Pretty exciting times. Legend placed St Paul in this grotto/ cave/ prison preaching the gospel. If true (and it makes some geographic sense and the place name is right), he would have arrived here in 60 AD, shipwrecked while traveling from Crete to Rome for trial in front of Julius Ceasar.
St Paul’s Grotto
You follow down steps:
To find the requisite marbled bit:
And a quite lovely fresco
The grotto itself is rather more humble, rather more grim.
There was a huge fight over the legacy of St Paul between the Knights of St John and the Church. In 1607, Spanish hermit Juan Benegas de Cordova was given permission by Pope Paul V to look after the grotto. A small sheet of typewritten paper in the Wignacourt Museum above relates that it seems only then did the Knights realise the potential of the spot. Benegas ‘ceded’ the Grotto to them on 24th April 1617. Above it, Alof de Wignacourt built the Collegio that now forms the museum for the College of Chaplains, their mission to promote the cult of St Paul as well as to protect the Grotto. The church realised it had missed a trick, and immediately built their own — bigger, more eye-catching — church of St Paul immediately next door, financed by Cosmana Navarra (who has a street named after her, also a very nice restaurant now inhabiting her townhouse though we ourselves went to the Grotto Tavern, where I had ravioli in a kind of broth that started out on first taste as disappointingly bland until a crazy crescendo of flavour was reached at some point thereafter transforming my ideas of the heights pasta can attain). The grotto remained contested until the Knights lost everything (damn Napoleon) and now is with the Church. But this painting by the Knight’s own painter Antoine Favray (1706-1787), shows St John the Baptist and St Paul together, which only makes sense in the light of this story…hence, I suppose, the typewritten sheet beneath him.

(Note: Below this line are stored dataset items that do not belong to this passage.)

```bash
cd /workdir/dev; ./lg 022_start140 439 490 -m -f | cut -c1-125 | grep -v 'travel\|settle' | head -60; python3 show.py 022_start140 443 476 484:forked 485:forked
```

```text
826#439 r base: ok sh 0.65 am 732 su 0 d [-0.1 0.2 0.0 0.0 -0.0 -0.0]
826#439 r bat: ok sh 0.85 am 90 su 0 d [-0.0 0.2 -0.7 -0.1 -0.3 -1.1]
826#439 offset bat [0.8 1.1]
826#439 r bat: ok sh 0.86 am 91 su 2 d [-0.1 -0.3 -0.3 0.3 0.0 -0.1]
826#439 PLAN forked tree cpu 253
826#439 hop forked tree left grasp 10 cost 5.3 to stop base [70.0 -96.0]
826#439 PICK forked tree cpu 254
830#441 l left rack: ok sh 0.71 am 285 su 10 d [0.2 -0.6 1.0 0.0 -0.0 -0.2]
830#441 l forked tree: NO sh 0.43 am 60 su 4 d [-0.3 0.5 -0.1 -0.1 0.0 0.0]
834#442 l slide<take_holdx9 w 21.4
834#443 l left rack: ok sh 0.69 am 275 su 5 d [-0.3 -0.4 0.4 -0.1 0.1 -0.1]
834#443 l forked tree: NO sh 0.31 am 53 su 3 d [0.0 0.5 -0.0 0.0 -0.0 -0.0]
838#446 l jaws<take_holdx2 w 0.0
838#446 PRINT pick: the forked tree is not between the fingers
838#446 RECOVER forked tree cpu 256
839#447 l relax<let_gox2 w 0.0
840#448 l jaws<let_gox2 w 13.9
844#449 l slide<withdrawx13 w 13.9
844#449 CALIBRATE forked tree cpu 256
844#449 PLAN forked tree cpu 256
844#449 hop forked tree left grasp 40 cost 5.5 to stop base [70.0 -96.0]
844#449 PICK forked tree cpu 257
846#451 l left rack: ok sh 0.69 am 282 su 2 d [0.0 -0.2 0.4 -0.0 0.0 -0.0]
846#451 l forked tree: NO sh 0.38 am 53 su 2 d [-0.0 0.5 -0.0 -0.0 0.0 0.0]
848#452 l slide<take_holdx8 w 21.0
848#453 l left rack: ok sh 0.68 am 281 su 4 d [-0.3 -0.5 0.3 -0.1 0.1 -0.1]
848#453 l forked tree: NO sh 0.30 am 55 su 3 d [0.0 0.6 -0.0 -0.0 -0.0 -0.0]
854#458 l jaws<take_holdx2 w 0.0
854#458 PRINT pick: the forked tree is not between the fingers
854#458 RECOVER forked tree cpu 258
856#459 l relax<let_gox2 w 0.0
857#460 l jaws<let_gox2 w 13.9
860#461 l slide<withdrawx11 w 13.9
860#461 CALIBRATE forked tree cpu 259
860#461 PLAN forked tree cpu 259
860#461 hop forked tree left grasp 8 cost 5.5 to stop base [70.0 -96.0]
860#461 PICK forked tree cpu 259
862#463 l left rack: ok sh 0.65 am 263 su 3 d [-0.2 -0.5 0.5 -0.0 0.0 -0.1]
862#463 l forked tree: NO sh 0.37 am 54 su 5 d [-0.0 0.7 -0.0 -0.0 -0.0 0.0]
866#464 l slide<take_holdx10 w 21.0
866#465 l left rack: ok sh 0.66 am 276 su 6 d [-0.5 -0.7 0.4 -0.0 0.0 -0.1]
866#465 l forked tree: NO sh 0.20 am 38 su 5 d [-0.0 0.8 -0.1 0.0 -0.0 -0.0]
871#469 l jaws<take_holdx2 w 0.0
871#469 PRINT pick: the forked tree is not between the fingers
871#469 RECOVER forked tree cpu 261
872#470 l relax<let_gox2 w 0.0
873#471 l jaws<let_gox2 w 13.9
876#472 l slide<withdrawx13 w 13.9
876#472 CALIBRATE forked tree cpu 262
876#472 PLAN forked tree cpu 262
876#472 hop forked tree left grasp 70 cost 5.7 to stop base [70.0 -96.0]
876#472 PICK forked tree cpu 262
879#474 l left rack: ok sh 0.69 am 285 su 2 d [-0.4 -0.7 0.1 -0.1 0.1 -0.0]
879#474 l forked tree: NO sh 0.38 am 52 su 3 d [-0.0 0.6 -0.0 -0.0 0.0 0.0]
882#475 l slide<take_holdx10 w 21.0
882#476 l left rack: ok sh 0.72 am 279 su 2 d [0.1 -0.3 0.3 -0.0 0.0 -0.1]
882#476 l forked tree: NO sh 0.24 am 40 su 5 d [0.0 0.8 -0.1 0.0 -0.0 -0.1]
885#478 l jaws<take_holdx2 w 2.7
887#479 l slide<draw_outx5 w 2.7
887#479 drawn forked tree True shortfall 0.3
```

Here also are perhaps my favourite catacombs — we have visited many. It also has a brilliant series of WWII shelters.
Down into the WWII Shelters
At the war’s outbreak (says the display), 8,000 workers began to dig shelters with pick axes. 841 shelters were dug to serve the population.
Some families asked for permission to dig individual shelters as seen in these caves, about 50 such rooms — all are a standard size and shape, but some have been painted and tiled. I loved these touches to create a kind of home here.
The view from inside
Beyond the shelters are the catacombs, and they were my favourites because you can just wander around. There were very few others here, and to have this place to ourselves — so very cool.
Here we found first mention of the Agape Table, which we would find everywhere, yet this is a name fairly sneered at by Anthony Bonanno in Malta: Phoenician, Punic, and Roman. He might also have sneered at this drawing, of a family communing over a meal in the catacombs, a reconstruction of how it is believed they are used.